Everyone has their own motivation to exercise, starting from applying a healthy lifestyle to forming the ideal physical. Basically exercise is only part of the activities we do in a day, but body fitness can actually be influenced by other activities that we do, especially after exercising.

The following specific things can reduce the optimal effects of exercise that have been carried out and have an impact on the quality of health and sports that will be carried out next.

1. Postpone eating

Hunger after exercise is a sign that the nutrients that are stored have been reduced a lot because it is used to produce body energy, most of which is flowed into skeletal muscle.

The amount of unused nutrition will not be sufficient to carry out the recovery process after exercising, so it is recommended to consume food after 15-30 minutes after exercising. If you wait longer or about one hour, chances are that the muscle's ability to grow and regenerate will decrease, especially if the food consumed is difficult to digest. Food sourced from protein (or better whey protein) and simple carbohydrates will be easier to digest so it is more effective for faster muscle recovery.

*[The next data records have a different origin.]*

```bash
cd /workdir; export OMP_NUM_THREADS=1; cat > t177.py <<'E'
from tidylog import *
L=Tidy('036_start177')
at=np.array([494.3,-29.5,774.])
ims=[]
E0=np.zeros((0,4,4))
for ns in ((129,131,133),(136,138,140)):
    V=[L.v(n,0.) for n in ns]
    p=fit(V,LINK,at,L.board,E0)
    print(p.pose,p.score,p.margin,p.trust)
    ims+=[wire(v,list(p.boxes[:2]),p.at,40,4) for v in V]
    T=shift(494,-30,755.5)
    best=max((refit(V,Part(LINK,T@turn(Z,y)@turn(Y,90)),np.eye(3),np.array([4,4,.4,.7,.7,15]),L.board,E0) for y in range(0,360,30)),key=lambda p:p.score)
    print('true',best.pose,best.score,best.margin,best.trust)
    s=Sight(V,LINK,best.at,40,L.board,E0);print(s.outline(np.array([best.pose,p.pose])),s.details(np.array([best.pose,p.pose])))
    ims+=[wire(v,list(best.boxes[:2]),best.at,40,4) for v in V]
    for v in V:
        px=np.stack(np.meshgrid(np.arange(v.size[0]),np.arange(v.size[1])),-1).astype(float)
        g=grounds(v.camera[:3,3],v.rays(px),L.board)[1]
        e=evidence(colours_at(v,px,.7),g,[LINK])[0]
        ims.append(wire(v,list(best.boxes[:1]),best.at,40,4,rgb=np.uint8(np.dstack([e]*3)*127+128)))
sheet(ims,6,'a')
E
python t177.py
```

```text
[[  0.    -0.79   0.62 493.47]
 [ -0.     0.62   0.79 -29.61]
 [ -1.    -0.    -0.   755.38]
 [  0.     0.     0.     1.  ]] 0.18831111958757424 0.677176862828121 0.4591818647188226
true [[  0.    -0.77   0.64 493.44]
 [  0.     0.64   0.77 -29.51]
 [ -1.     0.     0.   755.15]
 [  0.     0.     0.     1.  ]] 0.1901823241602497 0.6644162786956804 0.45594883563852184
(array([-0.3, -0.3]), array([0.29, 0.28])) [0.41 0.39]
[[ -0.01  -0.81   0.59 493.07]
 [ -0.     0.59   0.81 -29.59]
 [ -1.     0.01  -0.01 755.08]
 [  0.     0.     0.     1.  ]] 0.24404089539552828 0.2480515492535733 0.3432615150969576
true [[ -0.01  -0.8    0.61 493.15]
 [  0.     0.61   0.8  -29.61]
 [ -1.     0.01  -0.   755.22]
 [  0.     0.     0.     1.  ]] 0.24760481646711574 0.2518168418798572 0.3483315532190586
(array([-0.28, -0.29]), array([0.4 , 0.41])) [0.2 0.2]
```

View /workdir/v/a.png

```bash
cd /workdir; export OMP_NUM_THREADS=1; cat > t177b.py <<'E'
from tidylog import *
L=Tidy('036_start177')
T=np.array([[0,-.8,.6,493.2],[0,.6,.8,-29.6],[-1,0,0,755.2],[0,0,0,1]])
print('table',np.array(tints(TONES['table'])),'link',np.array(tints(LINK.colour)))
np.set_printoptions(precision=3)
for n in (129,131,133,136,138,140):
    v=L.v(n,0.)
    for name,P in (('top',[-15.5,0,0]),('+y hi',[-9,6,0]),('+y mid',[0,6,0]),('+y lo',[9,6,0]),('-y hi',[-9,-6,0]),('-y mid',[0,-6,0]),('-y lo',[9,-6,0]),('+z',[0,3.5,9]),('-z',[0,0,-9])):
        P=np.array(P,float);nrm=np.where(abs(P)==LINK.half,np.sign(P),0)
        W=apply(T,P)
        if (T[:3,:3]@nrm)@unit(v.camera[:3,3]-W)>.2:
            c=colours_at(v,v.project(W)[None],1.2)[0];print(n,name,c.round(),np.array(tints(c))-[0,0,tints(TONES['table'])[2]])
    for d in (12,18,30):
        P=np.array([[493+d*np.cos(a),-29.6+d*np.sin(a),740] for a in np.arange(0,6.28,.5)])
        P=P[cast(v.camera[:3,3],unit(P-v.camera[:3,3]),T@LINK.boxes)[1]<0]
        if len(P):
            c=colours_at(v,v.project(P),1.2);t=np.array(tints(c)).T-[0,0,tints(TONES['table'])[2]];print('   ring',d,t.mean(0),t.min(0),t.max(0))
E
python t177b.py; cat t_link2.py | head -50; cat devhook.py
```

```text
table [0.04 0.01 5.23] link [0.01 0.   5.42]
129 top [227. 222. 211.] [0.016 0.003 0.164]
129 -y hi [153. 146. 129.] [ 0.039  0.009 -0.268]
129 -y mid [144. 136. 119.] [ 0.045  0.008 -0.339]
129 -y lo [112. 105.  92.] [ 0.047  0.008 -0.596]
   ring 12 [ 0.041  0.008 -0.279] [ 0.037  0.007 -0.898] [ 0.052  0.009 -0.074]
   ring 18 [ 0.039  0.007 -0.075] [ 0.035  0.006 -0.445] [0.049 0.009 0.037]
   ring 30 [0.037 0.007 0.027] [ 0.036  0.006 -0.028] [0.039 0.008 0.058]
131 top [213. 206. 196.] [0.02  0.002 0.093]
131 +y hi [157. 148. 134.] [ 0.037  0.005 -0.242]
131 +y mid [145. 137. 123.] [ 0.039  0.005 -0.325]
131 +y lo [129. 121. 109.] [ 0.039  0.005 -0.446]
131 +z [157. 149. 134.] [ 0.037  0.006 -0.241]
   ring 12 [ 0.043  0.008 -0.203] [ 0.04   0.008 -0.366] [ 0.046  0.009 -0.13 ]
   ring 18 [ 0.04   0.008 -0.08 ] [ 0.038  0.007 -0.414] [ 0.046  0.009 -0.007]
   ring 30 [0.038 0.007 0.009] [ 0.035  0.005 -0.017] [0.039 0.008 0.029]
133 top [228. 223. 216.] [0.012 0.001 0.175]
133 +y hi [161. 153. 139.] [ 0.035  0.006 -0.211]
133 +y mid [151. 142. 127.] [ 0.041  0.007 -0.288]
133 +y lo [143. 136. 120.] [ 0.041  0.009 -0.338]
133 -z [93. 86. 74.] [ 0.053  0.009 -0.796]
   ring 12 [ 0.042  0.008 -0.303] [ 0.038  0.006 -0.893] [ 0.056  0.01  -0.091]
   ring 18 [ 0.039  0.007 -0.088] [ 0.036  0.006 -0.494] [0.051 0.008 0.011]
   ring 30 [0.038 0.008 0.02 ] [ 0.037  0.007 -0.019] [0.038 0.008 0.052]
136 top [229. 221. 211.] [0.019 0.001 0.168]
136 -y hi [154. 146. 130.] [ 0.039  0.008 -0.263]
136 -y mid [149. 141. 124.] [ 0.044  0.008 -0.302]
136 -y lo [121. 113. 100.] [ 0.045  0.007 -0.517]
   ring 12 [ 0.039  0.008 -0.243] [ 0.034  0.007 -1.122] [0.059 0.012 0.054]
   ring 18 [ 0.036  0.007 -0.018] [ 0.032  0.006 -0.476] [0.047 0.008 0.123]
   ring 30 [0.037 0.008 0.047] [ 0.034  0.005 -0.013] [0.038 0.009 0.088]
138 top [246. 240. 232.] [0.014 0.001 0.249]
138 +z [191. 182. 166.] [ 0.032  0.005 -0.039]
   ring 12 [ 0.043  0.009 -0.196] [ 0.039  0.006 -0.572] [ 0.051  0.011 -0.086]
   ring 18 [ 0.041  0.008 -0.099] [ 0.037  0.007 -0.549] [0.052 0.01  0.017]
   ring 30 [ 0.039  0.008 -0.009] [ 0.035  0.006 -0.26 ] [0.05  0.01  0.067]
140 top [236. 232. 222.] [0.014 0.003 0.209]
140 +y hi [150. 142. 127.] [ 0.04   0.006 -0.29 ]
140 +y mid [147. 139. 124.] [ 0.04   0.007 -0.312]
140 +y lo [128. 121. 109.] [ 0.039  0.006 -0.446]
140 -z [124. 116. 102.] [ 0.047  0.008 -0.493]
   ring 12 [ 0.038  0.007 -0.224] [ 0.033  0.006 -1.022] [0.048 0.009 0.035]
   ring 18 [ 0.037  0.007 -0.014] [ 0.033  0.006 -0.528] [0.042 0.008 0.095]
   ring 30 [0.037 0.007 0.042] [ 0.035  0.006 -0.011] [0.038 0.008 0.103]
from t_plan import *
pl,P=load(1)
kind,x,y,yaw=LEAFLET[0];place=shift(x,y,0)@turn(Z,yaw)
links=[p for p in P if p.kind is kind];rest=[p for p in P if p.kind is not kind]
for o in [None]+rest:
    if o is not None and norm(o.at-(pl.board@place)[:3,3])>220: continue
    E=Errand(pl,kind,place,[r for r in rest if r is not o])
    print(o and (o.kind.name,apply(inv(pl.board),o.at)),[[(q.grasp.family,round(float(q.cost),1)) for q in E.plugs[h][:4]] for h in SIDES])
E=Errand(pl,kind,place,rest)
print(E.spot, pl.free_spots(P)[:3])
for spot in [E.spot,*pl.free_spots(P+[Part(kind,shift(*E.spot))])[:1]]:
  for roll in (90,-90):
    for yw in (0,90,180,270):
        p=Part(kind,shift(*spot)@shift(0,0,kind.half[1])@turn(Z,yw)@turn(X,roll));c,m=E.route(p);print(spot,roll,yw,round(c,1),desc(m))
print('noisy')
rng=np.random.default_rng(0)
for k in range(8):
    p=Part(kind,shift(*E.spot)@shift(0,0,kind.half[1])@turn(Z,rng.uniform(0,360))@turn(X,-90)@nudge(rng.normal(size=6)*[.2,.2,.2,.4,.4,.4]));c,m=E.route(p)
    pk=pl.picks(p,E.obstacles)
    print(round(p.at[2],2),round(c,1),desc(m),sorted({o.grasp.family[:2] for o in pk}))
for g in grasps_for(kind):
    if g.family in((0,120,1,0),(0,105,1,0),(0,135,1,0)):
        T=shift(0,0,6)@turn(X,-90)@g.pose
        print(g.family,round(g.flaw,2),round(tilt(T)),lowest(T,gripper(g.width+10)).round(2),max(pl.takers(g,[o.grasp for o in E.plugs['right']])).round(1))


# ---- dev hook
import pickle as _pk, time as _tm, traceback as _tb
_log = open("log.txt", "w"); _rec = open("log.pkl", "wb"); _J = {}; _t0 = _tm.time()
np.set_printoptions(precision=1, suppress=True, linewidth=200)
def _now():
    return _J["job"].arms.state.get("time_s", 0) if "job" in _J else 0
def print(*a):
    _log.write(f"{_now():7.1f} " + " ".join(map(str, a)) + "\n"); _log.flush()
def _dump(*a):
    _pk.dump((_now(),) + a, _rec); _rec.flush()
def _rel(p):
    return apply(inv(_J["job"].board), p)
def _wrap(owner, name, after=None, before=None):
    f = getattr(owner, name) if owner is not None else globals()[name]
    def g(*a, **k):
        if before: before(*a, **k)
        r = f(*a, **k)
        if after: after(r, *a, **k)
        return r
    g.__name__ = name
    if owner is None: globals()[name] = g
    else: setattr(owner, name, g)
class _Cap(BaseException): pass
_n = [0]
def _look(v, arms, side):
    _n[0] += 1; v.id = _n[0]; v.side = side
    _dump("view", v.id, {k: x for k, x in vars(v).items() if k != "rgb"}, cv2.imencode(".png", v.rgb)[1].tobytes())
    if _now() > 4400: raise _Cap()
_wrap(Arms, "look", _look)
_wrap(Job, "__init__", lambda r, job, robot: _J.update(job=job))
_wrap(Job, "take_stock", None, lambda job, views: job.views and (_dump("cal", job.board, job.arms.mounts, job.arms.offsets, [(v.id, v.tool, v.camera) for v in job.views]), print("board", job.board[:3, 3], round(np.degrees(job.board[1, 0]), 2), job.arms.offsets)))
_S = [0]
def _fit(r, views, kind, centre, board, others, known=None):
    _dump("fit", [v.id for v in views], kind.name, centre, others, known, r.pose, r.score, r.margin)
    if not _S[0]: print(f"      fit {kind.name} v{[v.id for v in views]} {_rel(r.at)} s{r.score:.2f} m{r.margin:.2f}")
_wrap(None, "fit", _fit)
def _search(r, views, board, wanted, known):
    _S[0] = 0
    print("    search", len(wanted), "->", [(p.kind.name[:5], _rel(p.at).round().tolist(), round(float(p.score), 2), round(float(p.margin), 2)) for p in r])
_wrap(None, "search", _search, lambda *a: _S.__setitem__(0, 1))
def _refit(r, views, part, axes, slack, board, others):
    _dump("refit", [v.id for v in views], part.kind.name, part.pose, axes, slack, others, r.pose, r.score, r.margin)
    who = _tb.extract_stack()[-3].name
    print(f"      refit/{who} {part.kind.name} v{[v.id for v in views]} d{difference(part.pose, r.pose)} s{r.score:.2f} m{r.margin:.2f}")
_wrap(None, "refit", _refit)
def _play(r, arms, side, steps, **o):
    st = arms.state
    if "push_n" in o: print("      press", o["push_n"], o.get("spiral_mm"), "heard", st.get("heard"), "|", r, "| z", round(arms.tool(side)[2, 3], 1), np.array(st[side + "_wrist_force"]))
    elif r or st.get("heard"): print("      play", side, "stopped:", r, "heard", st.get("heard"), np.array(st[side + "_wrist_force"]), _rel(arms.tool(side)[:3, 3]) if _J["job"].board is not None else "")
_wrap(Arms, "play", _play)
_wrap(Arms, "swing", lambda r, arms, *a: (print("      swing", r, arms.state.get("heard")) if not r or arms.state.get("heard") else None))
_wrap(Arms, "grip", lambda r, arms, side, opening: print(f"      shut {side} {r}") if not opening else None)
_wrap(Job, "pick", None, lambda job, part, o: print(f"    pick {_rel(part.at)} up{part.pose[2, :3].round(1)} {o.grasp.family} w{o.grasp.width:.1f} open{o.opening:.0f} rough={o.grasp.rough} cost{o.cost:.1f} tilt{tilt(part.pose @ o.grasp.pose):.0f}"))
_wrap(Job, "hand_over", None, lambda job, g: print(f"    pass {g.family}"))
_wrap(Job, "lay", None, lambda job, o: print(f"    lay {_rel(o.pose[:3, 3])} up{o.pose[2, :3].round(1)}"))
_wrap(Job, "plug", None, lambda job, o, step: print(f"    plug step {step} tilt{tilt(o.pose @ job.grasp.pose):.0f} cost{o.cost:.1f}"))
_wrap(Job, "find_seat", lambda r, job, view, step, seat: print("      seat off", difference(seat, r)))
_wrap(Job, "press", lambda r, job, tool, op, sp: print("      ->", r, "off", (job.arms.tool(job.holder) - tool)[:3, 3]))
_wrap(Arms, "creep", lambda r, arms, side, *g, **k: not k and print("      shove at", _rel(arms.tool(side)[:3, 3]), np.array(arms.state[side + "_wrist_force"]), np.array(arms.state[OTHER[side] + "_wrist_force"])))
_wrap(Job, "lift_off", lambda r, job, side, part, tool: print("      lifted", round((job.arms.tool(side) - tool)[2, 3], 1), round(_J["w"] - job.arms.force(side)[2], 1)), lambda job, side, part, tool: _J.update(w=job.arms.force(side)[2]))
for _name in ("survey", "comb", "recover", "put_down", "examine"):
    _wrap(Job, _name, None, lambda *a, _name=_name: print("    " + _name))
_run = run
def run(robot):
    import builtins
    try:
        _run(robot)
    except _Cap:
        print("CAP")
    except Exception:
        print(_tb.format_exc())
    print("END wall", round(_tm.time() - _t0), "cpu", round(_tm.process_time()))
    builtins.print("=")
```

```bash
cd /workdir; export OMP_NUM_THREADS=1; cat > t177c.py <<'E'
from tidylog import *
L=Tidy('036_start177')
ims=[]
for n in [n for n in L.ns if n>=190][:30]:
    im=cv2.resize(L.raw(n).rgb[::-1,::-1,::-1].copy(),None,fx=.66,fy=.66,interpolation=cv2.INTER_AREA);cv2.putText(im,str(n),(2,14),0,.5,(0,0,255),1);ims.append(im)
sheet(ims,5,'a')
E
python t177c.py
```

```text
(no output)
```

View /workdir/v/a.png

2. Eat too much and eat fatty foods

Although it is recommended to eat food immediately, eating too much food after exercise can prevent loss of body fat. This is because eating too much will increase the daily calorie intake so that the calories that have been used are likely still less than those consumed. In addition, avoid the consumption of processed and fatty foods because in addition to high-calorie types of food tend to be difficult to digest by the body and inhibit the recovery process.

3. Delay drinking

Dehydration after exercise can cause us to feel tired or sleepy even though we have enough sleep. Body fluids that are lost after exercise need to be replaced because adequate body fluids are important for the brain to continue to function optimally and to maintain the body's electrolyte balance.

If you exercise for less than one hour, make sure you get a fluid intake of about 240 ml every 15 minutes, but if it's better, you should consume isotonic drinks.

4. Don't stretch

Stretching is an important thing to do after exercising because this will help the muscles become more relaxed. Stretching also helps the body adjust its temperature along with the level of muscle and joint activity carried out after exercise. In addition to stretching activities can also be done by doing activities that are lighter than when after exercise such as walking after running because then the recovery process will occur faster and more effective than if we immediately stop doing activities in total.

5. Instantly resume heavy work

After exercising in general the muscles have experienced fatigue and damage to some muscle tissue occurs. Continuing activities with strenuous activities without time to rest can cause tired muscles to become injured. The same thing can happen when a person continues to exercise even though he has experienced muscle fatigue. Therefore give the muscles time to rest and recover in a matter of hours or days.

6. Lack of sleep

Sleep time is an important time for the body to recover after a day of activity. The physical recovery process at bedtime generally does not occur immediately when someone is asleep but requires several hours afterwards. Therefore, make sure you get 7-8 hours of sleep a night. In addition to inhibiting the recovery process, lack of sleep can damage your exercise routine because you feel tired during the day.

7. Not evaluating and planning the next sport

Make a small note that contains the quality of sports such as feeling when and after exercise, duration, intensity of exercise, the type of exercise performed can help to evaluate the exercise that has been done. This can be done by writing a journal or uploading the data to the sports application on your mobile so that it can be accessed easily. The results of these evaluations can make planning the next sports session better and varied.